Potato Salad
12 even-sized chat potatoes
1 egg
4 bacon rashers, rind and excess fat trimmed, finely chopped
60g (1/4 cup) good-quality whole-egg mayonnaise
40g sour cream
1 small garlic clove, crushed
30g drained gherkins, finely chopped
1/4 cup loosely packed finely chopped fresh dill
4 green shallots, ends trimmed, finely sliced
2 Tbsp finely chopped capers
Salt and freshly ground black pepper
1. Place the potatoes in a large saucepan and cover with cold water. Bring to the boil over high heat. Boil uncovered for 10 minutes or until tender when pierced with a skewer. Drain and then set aside for 30 minutes to cool completely. Cut in half and place in a large serving bowl.

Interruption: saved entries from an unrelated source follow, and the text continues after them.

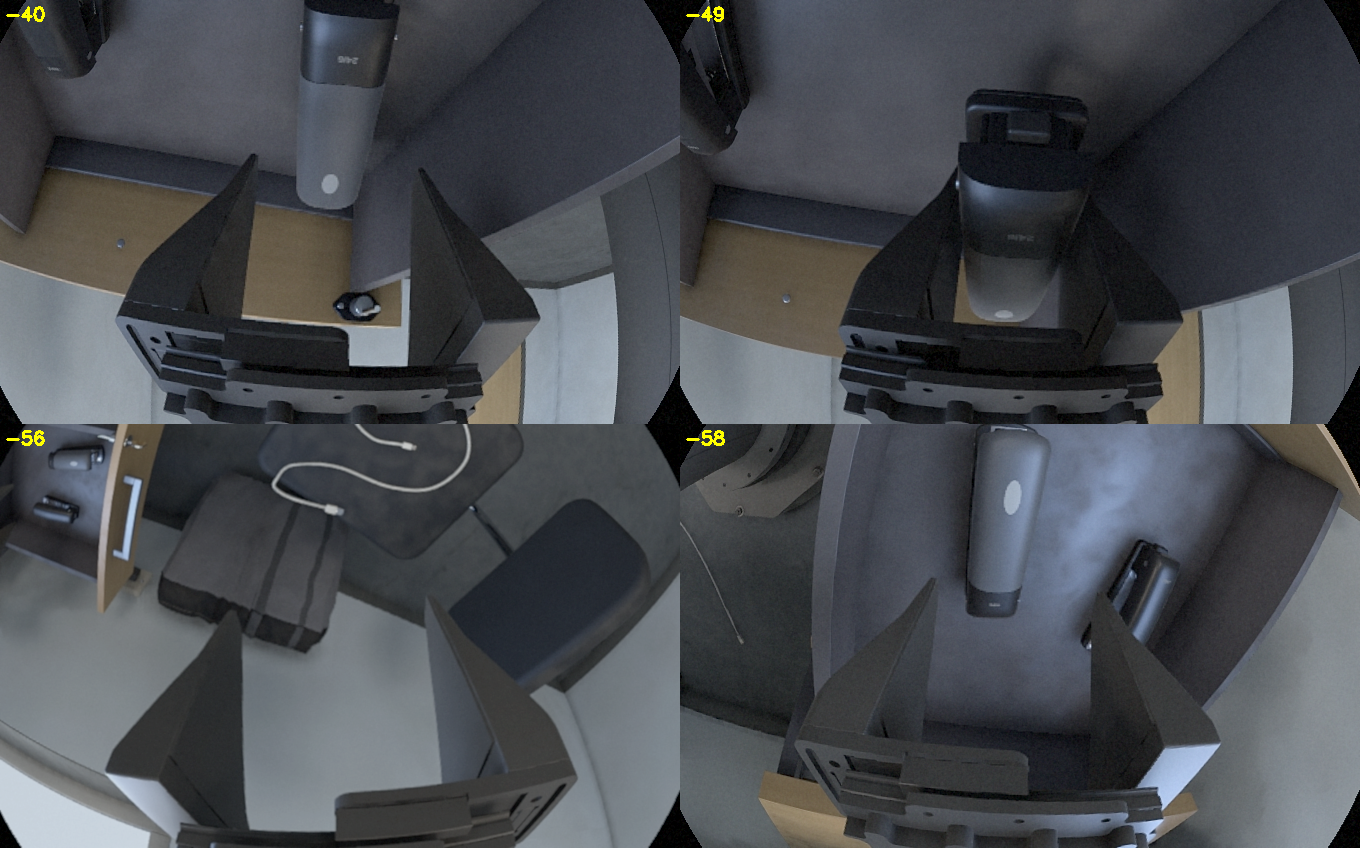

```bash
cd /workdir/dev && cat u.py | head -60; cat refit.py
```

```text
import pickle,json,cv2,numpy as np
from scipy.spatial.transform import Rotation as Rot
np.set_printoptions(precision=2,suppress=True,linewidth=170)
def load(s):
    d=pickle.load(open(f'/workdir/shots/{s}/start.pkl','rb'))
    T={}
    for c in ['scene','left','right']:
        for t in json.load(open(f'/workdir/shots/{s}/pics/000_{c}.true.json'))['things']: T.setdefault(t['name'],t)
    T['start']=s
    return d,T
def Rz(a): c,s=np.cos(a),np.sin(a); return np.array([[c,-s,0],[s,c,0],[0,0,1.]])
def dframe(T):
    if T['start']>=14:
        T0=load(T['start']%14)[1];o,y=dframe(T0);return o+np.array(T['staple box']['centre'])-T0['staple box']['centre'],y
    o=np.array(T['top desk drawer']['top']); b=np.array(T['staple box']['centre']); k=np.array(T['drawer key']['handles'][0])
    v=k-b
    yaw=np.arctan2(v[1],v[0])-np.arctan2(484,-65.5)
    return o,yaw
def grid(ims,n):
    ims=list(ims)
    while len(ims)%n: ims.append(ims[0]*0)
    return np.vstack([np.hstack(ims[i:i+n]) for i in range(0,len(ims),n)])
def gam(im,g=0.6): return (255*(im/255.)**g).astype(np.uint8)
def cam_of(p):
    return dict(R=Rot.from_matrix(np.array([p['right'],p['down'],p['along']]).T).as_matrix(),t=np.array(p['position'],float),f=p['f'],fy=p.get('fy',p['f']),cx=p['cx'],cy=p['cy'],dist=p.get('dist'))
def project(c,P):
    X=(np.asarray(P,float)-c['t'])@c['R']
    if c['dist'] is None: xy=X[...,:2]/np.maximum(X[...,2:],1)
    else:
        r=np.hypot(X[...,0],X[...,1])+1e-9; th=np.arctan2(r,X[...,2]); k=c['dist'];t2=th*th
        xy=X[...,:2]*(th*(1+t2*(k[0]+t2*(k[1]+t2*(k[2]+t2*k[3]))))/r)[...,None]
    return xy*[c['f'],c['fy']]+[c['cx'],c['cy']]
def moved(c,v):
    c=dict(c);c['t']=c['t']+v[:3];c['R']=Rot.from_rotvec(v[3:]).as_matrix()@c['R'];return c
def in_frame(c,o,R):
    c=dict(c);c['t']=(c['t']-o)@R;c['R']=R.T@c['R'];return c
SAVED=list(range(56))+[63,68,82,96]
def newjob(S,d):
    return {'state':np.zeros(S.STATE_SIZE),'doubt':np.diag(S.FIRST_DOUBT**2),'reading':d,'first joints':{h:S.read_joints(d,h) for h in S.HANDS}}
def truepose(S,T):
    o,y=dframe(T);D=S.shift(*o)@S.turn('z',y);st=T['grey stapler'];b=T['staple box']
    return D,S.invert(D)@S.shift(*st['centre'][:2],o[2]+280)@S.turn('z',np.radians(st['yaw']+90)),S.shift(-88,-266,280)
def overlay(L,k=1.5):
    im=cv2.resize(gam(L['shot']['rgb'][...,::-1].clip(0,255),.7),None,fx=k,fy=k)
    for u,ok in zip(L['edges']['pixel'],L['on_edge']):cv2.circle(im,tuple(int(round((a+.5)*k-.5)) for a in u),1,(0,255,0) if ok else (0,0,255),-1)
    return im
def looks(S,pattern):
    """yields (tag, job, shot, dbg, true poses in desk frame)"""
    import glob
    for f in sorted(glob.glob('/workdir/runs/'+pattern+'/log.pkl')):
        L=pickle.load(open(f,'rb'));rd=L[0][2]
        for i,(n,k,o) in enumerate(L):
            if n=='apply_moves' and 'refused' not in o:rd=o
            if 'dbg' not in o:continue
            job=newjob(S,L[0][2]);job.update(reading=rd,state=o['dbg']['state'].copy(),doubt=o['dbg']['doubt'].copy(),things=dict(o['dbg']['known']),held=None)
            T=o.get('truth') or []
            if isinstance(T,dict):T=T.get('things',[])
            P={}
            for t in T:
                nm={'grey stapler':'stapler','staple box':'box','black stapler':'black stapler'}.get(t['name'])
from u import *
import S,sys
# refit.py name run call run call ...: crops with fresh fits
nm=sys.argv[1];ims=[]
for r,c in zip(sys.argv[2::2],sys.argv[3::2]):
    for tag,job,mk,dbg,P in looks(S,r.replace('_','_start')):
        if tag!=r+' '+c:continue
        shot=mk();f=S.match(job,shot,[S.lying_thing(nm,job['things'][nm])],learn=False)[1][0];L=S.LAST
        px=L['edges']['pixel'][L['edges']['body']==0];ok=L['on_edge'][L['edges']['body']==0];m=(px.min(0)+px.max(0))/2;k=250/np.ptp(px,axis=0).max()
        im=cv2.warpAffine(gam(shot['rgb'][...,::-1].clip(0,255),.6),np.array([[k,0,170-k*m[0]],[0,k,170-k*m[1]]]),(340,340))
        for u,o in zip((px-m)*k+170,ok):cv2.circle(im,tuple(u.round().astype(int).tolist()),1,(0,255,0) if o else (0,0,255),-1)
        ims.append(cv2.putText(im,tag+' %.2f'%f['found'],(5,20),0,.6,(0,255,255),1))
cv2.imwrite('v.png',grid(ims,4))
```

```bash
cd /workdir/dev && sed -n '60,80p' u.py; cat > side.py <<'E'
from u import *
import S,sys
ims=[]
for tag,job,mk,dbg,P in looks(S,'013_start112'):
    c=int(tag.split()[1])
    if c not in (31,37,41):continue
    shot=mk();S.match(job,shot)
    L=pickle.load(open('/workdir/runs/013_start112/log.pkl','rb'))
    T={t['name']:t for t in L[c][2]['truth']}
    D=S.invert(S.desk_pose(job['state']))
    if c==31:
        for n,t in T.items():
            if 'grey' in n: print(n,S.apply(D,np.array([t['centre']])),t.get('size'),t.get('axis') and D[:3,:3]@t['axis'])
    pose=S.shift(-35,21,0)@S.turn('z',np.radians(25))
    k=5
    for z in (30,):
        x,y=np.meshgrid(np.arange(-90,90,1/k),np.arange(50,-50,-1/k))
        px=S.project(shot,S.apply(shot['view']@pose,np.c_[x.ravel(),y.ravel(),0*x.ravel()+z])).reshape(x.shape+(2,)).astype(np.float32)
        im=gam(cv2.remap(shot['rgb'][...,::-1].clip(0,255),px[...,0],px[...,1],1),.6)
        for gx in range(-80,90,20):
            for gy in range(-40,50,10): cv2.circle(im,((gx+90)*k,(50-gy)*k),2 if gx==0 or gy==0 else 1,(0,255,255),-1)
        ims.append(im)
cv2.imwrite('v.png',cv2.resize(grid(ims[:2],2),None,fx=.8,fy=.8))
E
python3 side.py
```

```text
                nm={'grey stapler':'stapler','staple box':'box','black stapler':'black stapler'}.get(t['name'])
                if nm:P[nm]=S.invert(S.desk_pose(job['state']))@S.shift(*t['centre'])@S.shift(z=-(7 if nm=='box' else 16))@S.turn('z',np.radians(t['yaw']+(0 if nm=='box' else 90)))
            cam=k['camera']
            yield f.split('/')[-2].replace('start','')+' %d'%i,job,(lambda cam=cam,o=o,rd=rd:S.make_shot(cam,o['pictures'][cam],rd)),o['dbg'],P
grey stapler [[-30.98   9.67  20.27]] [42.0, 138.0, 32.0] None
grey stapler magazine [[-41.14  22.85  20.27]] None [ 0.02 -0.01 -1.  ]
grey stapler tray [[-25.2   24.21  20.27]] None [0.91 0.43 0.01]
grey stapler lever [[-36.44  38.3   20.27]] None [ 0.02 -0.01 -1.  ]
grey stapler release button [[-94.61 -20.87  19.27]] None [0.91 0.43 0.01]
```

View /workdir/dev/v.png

2. Meanwhile, place the egg in a small saucepan of cold water. Bring to the boil over high heat. Reduce heat to medium and gently boil, uncovered, stirring occasionally, for 12 minutes for medium-hard boiled. Drain and cool under cold running water. Peel and set aside.
3. Heat a small non-stick frying pan over high heat. Add bacon and cook, stirring, for 3 minutes or until crisp. Remove from heat.
4. Combine the mayonnaise, sour cream and garlic in a small bowl.
5. Add the bacon, gherkin, dill, green shallots and capers to the bowl with the potato. Gently toss to combine. Add the sour-cream mixture and toss to combine. Taste and season with salt and pepper.
6. Cut the egg into quarters and arrange on top of the potatoes.